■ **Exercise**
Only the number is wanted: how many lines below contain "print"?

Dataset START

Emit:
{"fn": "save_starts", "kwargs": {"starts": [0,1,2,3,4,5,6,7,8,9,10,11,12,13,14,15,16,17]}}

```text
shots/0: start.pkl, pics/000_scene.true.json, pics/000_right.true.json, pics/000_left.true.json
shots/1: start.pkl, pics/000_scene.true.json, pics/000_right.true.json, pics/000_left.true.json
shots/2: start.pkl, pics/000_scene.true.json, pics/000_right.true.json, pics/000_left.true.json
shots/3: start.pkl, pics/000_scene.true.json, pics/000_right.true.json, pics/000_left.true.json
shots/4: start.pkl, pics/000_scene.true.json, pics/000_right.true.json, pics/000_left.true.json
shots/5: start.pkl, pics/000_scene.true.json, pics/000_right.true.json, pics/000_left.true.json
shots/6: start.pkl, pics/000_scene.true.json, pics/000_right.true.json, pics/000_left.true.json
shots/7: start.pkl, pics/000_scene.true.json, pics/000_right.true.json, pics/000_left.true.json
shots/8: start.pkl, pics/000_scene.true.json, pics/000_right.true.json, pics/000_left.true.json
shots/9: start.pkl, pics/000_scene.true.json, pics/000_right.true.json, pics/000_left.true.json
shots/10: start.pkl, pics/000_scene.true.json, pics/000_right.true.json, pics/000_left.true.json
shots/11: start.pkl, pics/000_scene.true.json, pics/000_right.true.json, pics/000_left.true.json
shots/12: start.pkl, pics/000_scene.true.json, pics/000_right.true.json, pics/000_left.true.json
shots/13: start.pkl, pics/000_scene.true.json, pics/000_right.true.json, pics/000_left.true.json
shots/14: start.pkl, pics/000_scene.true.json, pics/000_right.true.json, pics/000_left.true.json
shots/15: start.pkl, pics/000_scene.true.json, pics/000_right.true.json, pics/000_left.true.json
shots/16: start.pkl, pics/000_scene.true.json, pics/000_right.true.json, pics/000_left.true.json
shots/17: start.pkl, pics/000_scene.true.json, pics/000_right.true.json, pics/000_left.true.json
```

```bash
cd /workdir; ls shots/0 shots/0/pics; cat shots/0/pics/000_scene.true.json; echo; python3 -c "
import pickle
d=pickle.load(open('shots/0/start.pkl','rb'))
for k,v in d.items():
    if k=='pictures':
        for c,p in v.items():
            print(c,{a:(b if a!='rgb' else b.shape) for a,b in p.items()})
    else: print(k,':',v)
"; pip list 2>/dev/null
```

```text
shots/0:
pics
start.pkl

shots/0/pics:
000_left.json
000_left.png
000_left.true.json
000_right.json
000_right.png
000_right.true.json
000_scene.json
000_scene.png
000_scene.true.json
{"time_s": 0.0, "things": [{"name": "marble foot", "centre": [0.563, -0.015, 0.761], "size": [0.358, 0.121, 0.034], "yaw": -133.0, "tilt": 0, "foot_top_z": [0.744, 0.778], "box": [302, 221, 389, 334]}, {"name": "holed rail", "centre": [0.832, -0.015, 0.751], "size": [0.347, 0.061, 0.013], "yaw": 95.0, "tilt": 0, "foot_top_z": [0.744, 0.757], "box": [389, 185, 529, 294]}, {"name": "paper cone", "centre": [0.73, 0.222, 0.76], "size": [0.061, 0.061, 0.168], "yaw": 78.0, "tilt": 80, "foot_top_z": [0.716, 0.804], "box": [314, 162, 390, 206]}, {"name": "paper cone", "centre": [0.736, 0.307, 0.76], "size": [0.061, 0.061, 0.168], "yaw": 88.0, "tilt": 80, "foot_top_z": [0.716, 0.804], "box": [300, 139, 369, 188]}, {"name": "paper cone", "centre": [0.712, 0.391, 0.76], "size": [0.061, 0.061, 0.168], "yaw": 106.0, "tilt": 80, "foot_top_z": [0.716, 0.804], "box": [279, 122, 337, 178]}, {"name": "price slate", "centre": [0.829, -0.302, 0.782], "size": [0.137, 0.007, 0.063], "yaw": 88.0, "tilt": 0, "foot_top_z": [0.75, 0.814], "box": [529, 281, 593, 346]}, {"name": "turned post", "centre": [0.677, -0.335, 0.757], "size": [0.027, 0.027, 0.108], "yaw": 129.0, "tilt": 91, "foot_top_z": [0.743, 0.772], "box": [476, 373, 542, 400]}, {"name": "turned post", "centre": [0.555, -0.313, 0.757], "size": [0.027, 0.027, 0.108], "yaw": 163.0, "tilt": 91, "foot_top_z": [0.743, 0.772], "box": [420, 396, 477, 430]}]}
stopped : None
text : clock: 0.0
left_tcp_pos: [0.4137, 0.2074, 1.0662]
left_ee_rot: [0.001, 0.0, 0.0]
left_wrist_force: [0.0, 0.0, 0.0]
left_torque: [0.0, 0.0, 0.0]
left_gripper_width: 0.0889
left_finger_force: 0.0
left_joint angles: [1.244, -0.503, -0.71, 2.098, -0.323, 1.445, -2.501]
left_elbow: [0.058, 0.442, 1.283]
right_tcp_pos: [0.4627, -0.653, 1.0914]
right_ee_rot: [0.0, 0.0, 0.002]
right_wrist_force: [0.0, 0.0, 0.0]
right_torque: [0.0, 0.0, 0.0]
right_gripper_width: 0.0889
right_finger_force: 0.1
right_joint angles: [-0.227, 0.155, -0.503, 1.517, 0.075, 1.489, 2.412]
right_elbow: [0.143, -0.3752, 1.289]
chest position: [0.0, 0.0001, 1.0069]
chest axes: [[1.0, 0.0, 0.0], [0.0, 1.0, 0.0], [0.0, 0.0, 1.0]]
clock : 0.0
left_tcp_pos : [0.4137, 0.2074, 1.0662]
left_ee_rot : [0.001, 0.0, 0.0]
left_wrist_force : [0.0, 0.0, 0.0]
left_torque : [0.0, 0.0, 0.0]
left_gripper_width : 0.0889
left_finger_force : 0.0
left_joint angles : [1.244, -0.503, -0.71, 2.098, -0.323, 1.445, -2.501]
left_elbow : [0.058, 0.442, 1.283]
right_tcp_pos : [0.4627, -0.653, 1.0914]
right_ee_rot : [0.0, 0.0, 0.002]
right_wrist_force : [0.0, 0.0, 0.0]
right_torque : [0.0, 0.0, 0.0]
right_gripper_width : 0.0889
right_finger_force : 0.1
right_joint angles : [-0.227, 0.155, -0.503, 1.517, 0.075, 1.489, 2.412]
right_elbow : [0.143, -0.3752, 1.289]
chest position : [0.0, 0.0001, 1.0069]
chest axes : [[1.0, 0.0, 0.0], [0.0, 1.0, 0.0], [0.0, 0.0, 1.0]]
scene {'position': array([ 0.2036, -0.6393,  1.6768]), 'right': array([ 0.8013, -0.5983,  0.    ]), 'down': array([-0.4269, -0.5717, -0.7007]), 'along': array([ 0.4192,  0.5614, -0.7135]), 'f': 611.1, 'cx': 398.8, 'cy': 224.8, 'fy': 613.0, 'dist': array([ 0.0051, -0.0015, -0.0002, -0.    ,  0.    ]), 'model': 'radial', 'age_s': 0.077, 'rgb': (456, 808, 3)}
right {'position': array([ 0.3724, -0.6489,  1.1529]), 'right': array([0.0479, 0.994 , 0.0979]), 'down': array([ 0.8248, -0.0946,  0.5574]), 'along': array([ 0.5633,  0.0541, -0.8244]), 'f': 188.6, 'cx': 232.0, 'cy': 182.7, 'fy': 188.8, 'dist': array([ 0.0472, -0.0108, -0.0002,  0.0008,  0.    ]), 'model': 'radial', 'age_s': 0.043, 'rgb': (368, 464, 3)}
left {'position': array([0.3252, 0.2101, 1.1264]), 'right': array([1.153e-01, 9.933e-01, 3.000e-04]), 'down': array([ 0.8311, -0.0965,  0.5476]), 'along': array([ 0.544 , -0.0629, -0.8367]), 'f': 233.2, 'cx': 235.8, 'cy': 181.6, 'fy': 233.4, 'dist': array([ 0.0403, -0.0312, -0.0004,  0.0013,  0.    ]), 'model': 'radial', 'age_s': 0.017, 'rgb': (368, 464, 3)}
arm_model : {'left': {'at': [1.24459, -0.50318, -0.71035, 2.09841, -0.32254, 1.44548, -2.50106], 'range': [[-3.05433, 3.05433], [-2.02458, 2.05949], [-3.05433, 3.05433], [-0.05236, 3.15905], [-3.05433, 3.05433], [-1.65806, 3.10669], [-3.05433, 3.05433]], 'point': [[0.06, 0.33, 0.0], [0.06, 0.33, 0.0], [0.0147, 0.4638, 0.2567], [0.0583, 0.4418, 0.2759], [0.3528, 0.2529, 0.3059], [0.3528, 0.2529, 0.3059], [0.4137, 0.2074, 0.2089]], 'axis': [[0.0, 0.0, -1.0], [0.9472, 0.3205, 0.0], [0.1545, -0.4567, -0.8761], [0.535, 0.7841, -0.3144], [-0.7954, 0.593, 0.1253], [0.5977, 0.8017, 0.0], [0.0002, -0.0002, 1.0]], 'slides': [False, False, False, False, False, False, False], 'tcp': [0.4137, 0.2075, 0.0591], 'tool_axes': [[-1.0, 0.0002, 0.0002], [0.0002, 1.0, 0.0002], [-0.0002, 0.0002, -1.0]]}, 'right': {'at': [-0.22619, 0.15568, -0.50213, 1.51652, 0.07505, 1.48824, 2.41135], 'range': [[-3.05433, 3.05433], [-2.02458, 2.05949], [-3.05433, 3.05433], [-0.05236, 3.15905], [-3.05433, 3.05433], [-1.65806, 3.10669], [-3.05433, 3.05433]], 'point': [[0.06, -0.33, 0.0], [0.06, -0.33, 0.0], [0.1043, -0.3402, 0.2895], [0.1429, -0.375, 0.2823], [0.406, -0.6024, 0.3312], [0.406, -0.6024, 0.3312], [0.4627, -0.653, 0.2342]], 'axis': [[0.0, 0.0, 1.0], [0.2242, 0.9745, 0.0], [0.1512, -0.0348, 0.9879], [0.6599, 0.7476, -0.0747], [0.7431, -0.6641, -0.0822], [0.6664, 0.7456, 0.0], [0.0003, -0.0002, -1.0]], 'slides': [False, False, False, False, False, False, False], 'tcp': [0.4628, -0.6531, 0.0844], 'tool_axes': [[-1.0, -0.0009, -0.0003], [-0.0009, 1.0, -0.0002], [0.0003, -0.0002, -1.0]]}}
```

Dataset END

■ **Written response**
2